Ford introduced the Model B for 1932 as the successor to the wildly successful Model A. It retained the 200.5 cubic inch four-cylinder engine producing approximately 50 horsepower — mechanically evolved from the Model A but clearly a stopgap. Alongside it, Henry Ford unveiled the Model 18 with an all-new 221 cubic inch flathead V8 producing 65 horsepower. Both cars shared the same spectacular new body — lower, wider, more streamlined than any Ford before them.

The V8 was the story of 1932, and most buyers chose it. The Model B sold in smaller numbers and was phased out after 1934 when Ford went all-V8. That production imbalance means original four-cylinder 1932–1934 Fords are less common than V8 versions — a fact that matters to original-car collectors but is irrelevant to the hot rod market, where the body is the asset.

Body Styles

Ford offered the 1932 body in five configurations, each with a distinct collector following:

  • Three-window coupe: The quintessential Deuce hot rod body. Clean roofline, dramatic proportions. Highest demand and highest prices.
  • Five-window coupe: More practical, slightly less dramatic. Strong hot rod and original market.
  • Roadster: Open, no roof, the track roadster archetype. Premium among traditional hot rodders.
  • Tudor sedan: Two-door, most common production body. More accessible entry point.
  • Fordor sedan: Four-door, less desirable to hot rodders, appreciated by original-car collectors.

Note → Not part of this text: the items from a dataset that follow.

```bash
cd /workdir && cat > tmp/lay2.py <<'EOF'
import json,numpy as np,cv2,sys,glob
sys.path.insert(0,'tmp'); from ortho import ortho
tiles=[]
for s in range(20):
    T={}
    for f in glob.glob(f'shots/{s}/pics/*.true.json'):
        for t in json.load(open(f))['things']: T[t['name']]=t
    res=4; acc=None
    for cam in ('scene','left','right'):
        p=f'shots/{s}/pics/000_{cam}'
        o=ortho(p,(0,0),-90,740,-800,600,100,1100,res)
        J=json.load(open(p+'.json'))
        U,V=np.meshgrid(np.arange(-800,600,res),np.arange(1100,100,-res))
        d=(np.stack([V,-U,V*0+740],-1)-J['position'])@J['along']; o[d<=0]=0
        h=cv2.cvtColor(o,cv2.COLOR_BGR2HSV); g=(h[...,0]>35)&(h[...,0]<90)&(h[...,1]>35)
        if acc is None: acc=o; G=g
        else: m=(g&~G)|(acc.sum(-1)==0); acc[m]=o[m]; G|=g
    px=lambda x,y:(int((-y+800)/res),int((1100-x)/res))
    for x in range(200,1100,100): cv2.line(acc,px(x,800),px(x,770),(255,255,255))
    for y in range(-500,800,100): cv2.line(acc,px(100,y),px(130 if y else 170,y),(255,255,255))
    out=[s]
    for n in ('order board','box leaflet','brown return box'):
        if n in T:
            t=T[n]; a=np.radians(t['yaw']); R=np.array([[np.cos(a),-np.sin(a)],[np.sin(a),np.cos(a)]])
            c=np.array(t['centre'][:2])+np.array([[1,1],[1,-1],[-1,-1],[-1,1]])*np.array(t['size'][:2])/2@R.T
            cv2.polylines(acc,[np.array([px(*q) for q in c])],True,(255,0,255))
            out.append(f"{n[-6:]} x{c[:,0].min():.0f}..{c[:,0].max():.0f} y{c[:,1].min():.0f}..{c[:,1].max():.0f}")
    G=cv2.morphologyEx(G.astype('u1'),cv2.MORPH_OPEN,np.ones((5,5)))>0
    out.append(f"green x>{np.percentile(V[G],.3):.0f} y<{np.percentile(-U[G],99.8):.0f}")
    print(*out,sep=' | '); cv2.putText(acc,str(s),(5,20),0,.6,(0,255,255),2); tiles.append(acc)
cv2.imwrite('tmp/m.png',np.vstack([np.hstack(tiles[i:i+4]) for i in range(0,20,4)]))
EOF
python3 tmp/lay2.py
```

Four-Cylinder vs V8 — What You're Actually Buying

Original Model B cars with the four-cylinder are legitimate prewar artifacts. The engine is docile, reliable, and period-correct. If you want a numbers-correct 1932–1934 Ford as a survivor or light restoration, the four-cylinder Model B is your car. Parts support is reasonable through Model A/B specialists.

For hot rod use, most Model B cars have been — or will be — fitted with a flathead V8. This is not a devaluing modification in the rod community; it's expected. A clean Model B body on a properly built frame with a correct flathead is exactly what the Goodguys crowd wants to see. Period-correct flathead builds use the 59AB (1946–1953 Mercury) or 8BA (1949–1953 Ford) displacing 239 cubic inches (the 255 was a Mercury-only version) — the same engines that went into the great lake racers.

What to Inspect

On original-condition cars, the cowl is first. The firewall and floor pans follow. Lower rear quarters at the fender seams are the third critical zone. These cars have been sitting in garages and fields for decades — water intrusion through deteriorated seals is universal. The trunk floor on closed cars pools water through the lid seal.

On hot rod–built examples the inspection shifts: frame integrity and weld quality become the priority, along with the quality of any bodywork done to channel, chop, or section the body. A professionally done chop adds value; a badly executed one subtracts it permanently.

ModelEnginePowerNotes
Model B (1932–1934)200.5 ci four-cylinder~50 hpLast Ford four-cylinder
Model 18 (1932)221 ci flathead V865 hpSame body, V8 power
Model 40 (1933–1934)221 ci flathead V875 hpUpdated V8, same family

"The Deuce body is the DNA of American hot rodding. Everything starts here. I've been to probably two hundred Goodguys shows and the three-window coupe still stops people cold every time. When you're buying one, the body condition is the whole story — whether you're preserving an original or building on it. The steel is what you're paying for. Don't let anyone sell you a fiberglass car at steel prices."

— Jim Vasquez

Pricing & Market

Original steel 1932–1934 Ford bodies in restorable condition: $15,000–$35,000 for the body alone, depending on style and condition. A complete original car — running four-cylinder, all body panels — trades from $30,000 (driver condition Tudor) to $75,000+ (show-quality three-window coupe). Hot rod–built Deuce coupes with quality flathead or SBC builds: $35,000–$80,000 depending entirely on build quality. Documented, award-winning traditional Deuce builds exceed $100,000. Fiberglass-body builds are sold separately and price significantly lower.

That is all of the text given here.